Mio padre aveva il sospetto che fossero collegati in qualche modo alla Ematex.
Il Sig. Smith era un uomo distaccato, freddo, secondo me non aveva un cuore e si curava solo dei suoi interessi. Era molto alto, magro, coi capelli brizzolati e gli occhi chiari: il suo sguardo metteva in soggezione chiunque lo incrociasse.
Non si sapeva quasi niente sul suo conto, solo che la città era sotto il suo pieno controllo.
Mio padre aveva dei sospetti su di lui già da tempo, difatti era riuscito a convincere due dipendenti dell’azienda a testimoniare contro la società. Lo stesso giorno in cui iniziò il processo i testimoni scomparvero in circostanze misteriose, e quella stessa notte mio padre perse la vita.

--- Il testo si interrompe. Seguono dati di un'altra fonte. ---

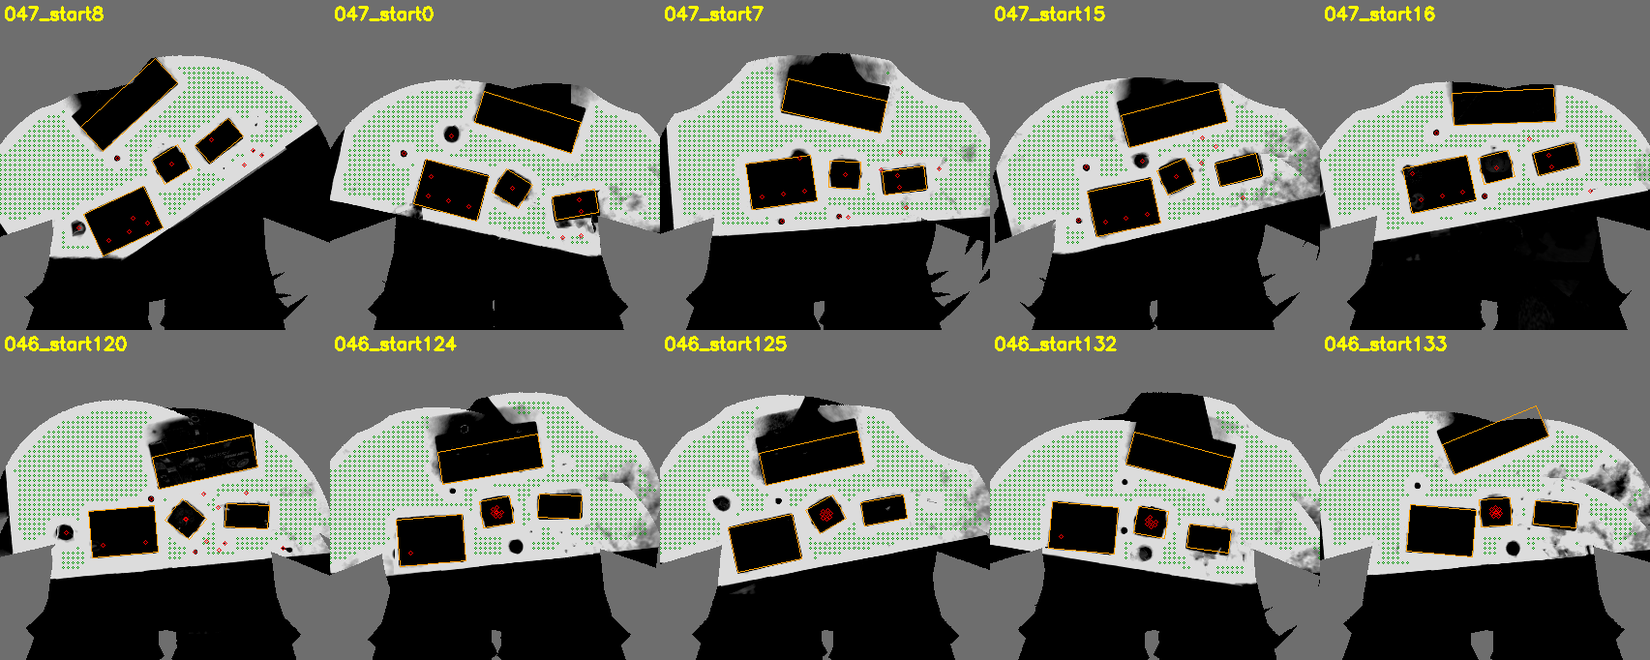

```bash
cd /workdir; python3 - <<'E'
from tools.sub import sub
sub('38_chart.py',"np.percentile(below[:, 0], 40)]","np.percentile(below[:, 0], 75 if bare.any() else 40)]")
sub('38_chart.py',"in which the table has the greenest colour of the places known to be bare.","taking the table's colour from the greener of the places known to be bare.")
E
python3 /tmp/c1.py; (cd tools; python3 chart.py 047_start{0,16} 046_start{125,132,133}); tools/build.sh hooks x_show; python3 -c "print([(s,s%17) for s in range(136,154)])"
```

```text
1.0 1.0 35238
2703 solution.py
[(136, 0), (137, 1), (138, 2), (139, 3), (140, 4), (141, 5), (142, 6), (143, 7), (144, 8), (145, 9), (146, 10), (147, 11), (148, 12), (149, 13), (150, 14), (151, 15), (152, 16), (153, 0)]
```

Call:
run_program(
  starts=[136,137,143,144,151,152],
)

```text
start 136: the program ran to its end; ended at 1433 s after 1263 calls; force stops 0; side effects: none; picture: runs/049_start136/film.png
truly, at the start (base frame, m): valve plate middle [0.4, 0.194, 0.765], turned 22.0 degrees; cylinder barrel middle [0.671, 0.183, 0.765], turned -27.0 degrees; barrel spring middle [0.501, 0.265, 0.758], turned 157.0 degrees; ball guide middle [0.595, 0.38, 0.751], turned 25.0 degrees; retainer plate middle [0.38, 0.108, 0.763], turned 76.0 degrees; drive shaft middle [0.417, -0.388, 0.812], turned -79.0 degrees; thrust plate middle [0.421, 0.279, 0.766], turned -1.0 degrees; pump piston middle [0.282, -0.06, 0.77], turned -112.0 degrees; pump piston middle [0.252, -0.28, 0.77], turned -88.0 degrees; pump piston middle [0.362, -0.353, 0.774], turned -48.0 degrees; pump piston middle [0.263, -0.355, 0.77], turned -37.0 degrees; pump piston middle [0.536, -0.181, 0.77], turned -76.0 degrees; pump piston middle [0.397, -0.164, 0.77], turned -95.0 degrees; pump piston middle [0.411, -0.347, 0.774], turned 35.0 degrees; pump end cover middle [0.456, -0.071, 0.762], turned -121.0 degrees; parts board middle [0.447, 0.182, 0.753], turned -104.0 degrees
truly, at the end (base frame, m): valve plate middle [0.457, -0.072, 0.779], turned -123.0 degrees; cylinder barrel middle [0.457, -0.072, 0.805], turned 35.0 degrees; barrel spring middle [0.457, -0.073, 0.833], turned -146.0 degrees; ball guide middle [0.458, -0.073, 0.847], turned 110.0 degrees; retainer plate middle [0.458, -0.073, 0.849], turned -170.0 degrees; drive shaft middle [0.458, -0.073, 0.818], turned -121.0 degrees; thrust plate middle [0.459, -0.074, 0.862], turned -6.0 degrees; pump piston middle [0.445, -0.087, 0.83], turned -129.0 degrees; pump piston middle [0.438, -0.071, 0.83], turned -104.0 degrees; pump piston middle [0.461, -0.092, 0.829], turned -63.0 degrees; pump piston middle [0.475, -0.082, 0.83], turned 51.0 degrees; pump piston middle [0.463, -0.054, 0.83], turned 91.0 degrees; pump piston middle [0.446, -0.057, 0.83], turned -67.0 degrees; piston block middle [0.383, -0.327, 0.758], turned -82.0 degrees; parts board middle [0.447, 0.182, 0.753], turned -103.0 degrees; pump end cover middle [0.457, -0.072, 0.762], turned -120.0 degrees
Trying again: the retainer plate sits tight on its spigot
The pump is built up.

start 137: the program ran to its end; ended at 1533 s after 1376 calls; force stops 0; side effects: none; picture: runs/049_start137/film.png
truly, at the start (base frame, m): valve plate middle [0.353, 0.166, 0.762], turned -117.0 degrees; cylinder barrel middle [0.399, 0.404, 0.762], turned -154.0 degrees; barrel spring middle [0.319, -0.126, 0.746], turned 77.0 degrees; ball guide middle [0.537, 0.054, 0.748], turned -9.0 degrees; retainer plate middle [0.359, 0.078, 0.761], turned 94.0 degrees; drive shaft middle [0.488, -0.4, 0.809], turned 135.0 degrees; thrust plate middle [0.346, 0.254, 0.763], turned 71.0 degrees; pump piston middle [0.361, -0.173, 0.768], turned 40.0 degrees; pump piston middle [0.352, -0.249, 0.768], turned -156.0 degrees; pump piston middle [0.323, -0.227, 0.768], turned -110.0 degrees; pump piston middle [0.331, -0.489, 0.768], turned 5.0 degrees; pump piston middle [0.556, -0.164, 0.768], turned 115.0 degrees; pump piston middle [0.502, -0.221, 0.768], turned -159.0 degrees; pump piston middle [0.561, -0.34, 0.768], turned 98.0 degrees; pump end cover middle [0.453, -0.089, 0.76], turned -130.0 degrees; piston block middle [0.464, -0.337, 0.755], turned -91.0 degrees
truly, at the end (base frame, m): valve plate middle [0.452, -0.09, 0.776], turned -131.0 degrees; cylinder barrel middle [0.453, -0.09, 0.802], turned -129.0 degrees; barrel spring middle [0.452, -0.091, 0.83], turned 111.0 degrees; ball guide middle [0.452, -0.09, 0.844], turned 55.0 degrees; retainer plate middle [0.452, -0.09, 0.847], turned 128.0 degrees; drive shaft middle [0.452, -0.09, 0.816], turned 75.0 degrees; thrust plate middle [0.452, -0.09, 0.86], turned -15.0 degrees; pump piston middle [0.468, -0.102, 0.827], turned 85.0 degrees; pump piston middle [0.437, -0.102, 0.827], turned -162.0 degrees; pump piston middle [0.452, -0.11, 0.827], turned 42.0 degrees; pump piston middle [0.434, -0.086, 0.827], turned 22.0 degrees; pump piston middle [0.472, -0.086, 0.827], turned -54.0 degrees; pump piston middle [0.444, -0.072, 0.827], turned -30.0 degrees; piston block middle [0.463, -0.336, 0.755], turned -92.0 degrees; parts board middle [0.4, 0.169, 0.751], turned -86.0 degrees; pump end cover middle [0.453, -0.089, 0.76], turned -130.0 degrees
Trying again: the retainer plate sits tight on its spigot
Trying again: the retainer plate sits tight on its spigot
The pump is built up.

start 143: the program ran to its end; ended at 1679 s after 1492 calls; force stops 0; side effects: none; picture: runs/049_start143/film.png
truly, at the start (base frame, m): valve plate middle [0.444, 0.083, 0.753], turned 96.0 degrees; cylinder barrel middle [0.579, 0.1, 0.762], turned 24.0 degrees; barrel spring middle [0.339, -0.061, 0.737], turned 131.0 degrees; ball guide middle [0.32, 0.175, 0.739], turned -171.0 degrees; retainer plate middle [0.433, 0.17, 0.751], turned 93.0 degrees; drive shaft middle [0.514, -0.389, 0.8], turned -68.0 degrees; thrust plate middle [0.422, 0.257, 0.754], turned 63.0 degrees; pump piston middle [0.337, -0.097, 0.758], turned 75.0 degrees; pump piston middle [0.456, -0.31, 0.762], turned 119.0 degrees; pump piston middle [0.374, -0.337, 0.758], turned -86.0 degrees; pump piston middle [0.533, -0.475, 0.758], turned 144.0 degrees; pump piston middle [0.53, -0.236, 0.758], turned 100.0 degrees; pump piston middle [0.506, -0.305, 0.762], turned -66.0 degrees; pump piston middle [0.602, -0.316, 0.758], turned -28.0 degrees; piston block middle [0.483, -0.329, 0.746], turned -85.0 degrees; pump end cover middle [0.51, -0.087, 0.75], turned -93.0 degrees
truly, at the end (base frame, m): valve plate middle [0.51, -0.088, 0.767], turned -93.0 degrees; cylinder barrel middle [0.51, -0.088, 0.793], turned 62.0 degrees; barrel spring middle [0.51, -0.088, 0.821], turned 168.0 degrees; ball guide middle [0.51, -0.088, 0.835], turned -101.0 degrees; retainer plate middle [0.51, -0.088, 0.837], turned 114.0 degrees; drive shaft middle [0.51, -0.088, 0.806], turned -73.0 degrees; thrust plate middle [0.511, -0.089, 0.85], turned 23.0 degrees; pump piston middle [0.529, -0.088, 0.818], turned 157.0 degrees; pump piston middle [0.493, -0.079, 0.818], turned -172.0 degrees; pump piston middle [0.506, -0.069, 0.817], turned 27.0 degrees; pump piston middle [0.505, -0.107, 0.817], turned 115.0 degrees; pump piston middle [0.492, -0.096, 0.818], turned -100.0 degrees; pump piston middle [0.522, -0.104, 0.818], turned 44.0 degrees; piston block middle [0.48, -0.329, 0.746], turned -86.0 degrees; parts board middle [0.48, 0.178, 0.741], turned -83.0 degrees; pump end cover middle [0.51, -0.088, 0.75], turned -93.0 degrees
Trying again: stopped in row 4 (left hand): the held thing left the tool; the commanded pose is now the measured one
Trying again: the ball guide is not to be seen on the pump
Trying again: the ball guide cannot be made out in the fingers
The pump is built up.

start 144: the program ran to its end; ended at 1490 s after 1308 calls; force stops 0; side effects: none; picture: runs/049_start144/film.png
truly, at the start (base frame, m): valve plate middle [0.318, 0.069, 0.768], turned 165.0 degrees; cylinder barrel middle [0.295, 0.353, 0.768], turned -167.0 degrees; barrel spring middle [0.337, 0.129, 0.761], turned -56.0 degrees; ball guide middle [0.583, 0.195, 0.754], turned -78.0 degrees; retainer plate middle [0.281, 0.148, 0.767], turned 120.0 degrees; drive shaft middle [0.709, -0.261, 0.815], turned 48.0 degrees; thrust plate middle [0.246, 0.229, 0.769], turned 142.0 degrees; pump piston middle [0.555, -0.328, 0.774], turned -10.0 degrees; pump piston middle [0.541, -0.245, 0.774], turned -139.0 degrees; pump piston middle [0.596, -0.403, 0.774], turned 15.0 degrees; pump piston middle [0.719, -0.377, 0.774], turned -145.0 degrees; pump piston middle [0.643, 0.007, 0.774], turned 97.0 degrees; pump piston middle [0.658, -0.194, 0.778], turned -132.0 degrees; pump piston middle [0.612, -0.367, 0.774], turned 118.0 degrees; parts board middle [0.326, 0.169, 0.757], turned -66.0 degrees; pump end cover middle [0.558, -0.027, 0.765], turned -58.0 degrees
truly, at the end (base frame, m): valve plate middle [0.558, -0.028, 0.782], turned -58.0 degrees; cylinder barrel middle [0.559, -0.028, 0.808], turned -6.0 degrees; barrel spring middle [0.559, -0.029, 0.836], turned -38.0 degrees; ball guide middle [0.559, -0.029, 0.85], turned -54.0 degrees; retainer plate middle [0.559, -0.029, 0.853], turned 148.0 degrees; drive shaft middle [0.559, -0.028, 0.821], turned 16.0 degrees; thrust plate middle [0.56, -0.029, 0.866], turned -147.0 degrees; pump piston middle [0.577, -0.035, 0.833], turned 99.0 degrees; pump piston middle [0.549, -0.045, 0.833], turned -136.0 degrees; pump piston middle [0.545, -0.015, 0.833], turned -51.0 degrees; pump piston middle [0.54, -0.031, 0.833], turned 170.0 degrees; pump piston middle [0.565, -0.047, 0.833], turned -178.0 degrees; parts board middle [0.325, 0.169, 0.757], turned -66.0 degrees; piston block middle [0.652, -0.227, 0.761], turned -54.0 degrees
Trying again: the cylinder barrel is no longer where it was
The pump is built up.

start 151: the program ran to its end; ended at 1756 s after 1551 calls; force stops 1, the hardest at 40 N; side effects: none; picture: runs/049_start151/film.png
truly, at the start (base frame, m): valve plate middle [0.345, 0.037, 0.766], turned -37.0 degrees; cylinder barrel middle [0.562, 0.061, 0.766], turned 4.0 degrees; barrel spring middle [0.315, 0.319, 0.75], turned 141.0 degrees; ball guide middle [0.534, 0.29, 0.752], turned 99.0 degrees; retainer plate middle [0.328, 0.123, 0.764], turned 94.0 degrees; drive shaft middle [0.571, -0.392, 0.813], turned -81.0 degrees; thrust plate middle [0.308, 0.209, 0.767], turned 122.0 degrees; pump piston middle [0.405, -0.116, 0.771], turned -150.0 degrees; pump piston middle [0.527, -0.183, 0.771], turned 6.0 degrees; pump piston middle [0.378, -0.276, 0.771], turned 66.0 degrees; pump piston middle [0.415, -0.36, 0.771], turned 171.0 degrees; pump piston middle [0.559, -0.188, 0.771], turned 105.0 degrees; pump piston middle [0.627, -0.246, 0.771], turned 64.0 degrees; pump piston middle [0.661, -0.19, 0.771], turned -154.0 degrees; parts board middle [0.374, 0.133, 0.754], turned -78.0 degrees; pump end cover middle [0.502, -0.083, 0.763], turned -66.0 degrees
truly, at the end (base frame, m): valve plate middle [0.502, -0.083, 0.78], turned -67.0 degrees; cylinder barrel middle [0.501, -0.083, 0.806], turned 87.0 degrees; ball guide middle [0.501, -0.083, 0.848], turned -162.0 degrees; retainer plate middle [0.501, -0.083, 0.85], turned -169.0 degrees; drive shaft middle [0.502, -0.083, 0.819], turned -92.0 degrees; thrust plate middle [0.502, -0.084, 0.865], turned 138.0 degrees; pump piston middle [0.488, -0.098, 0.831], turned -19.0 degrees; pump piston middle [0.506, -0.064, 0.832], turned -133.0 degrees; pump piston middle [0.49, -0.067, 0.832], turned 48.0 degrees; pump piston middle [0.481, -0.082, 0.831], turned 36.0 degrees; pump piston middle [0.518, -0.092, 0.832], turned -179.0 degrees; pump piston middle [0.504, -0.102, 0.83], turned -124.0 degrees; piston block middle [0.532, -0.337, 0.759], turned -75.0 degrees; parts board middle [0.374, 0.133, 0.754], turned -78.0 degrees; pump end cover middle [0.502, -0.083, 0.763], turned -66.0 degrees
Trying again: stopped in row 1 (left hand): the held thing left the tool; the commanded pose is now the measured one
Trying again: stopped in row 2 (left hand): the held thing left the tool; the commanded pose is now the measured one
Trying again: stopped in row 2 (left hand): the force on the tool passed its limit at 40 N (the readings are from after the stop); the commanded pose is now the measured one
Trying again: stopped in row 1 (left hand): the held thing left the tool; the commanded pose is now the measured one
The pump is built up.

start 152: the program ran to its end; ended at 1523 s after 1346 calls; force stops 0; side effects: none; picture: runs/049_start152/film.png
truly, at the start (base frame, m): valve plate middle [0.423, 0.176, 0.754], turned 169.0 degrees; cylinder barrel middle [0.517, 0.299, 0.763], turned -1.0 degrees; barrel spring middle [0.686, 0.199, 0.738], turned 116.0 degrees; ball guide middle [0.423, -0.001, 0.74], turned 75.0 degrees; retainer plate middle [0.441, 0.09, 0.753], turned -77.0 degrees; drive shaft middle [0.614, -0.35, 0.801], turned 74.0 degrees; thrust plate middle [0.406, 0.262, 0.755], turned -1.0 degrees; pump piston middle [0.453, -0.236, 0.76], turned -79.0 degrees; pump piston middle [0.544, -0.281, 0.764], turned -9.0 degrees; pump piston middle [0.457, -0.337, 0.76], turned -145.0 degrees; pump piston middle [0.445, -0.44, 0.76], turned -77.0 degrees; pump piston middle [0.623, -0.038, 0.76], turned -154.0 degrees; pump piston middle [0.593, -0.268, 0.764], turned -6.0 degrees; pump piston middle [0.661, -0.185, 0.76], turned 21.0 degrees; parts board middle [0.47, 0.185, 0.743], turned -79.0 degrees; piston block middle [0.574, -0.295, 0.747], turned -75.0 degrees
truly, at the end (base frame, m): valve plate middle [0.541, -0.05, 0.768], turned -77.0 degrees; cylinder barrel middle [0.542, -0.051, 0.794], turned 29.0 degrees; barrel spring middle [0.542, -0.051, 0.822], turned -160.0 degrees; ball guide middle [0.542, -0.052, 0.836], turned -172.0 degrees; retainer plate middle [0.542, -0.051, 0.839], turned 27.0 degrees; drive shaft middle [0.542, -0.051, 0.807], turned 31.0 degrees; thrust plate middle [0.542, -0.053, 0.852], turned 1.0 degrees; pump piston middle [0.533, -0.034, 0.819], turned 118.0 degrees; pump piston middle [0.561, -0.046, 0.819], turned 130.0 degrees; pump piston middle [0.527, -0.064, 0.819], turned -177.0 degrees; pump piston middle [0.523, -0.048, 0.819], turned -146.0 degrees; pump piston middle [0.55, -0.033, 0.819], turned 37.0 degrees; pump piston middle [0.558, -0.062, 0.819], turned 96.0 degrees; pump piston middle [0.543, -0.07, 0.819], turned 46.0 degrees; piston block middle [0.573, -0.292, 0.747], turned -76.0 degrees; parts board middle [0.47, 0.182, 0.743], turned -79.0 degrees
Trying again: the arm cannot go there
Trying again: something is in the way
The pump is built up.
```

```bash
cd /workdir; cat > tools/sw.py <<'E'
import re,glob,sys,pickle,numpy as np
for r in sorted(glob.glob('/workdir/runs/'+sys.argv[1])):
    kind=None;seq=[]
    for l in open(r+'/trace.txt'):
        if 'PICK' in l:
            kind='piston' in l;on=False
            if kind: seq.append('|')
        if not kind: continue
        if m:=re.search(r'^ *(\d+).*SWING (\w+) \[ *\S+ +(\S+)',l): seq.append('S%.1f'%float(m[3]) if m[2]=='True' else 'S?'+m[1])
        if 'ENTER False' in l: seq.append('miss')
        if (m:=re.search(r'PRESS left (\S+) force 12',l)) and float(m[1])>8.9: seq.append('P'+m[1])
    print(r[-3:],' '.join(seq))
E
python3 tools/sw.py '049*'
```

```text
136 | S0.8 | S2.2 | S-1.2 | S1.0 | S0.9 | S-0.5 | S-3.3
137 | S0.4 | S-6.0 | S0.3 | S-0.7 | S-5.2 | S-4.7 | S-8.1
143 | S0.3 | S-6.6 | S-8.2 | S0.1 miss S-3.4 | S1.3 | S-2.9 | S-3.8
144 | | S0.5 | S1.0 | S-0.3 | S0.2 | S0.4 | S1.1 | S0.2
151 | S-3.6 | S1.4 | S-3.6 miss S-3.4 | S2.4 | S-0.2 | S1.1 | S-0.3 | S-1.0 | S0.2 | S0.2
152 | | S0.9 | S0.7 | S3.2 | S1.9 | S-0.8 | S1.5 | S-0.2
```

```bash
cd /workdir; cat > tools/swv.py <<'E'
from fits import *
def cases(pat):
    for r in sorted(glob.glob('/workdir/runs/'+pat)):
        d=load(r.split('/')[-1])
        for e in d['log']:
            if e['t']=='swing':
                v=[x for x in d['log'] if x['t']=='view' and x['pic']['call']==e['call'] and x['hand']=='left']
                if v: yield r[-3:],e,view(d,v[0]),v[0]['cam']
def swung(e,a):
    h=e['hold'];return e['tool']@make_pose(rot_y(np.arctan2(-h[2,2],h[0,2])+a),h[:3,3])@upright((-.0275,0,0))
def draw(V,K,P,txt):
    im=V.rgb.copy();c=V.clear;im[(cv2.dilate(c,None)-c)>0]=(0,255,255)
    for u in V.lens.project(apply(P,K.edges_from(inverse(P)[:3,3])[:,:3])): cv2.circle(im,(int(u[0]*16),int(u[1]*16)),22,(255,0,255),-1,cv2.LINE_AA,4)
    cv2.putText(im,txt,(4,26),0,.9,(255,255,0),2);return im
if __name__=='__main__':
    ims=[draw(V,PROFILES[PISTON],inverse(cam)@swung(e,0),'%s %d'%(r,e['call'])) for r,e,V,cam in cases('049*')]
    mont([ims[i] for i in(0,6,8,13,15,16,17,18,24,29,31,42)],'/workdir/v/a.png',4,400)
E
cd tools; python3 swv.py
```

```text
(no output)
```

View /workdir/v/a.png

Nel giro di poco tempo, alla successiva udienza, il giudice ritenne la Ematex estranea ai fatti e vinse il processo per insufficienza di prove e di testimoni.
A volte pensavo che l’incidente di mio padre non fosse stato un caso, ma ordito dall’Ematex per liberarsi di lui. Non avendo prove, non potevo però dimostrarlo.
“Sophie, tutto ok?”.
“Sì mamma, stavo solo riflettendo”.
“È meglio che vai di sopra a studiare o questo esame non riuscirai mai a passarlo. A proposito, quand’è la data?”.
“Mamma, lo sai che non te lo dico, sono superstiziosa e oramai mi dovresti conoscere”.
“Tanto lo so che è vicino, altrimenti non saresti così agitata”.
“Dalla mia bocca non uscirà una parola! Senti, per caso ha telefonato Jasmine?”.
“No, perché?”, mi chiese.
“Dovevamo uscire per parlare della festa di fine anno che l’università organizza per gli studenti”.
Il campus di Sox Valley contava circa ventimila studenti provenienti da molte località del Paese, si poteva definire a tutti gli effetti una vera e propria cittadina universitaria.
La festa si svolgeva durante le festività pasquali, tutti gli studenti erano in fermento per questo avvenimento e, la maggior parte delle volte, accadevano eventi spiacevoli: le persone sobrie al termine della serata si potevano contare sulle dita di una mano.
Continuavo a guardare l’orologio e dovevo sbrigarmi se volevo arrivare in orario all’appuntamento.
Mia madre mi osservava da lontano mentre ero intenta a guardarmi allo specchio per un ultimo ritocco, quando incuriosita si avvicinò.
“Hai intenzione di andare alla festa con qualche ragazzo?”, mi chiese.
“No, mamma”, borbottai fra i denti. “Non ci penso proprio, lo sai che ho cose molto più importanti da fare, ho solo diciannove anni e poi non m’interessano queste frivolezze”, le dissi convinta.
Mia madre mi seguì con lo sguardo e ridacchiò.
“Invece è proprio a queste cose che dovresti pensare, sei giovane e bella, dovresti uscire, invece di rinchiuderti sempre in casa a studiare!”.
Ormai ero abituata a questi discorsi, tanto era inutile cercare di far capire determinate cose a mia madre: lei la pensava diversamente ed eravamo come il giorno e la notte. Ci volevamo però un gran bene ed eravamo sempre rimaste unite, soprattutto dopo la morte di mio padre.
Non le assomigliavo fisicamente, mentre ero la copia esatta di papà.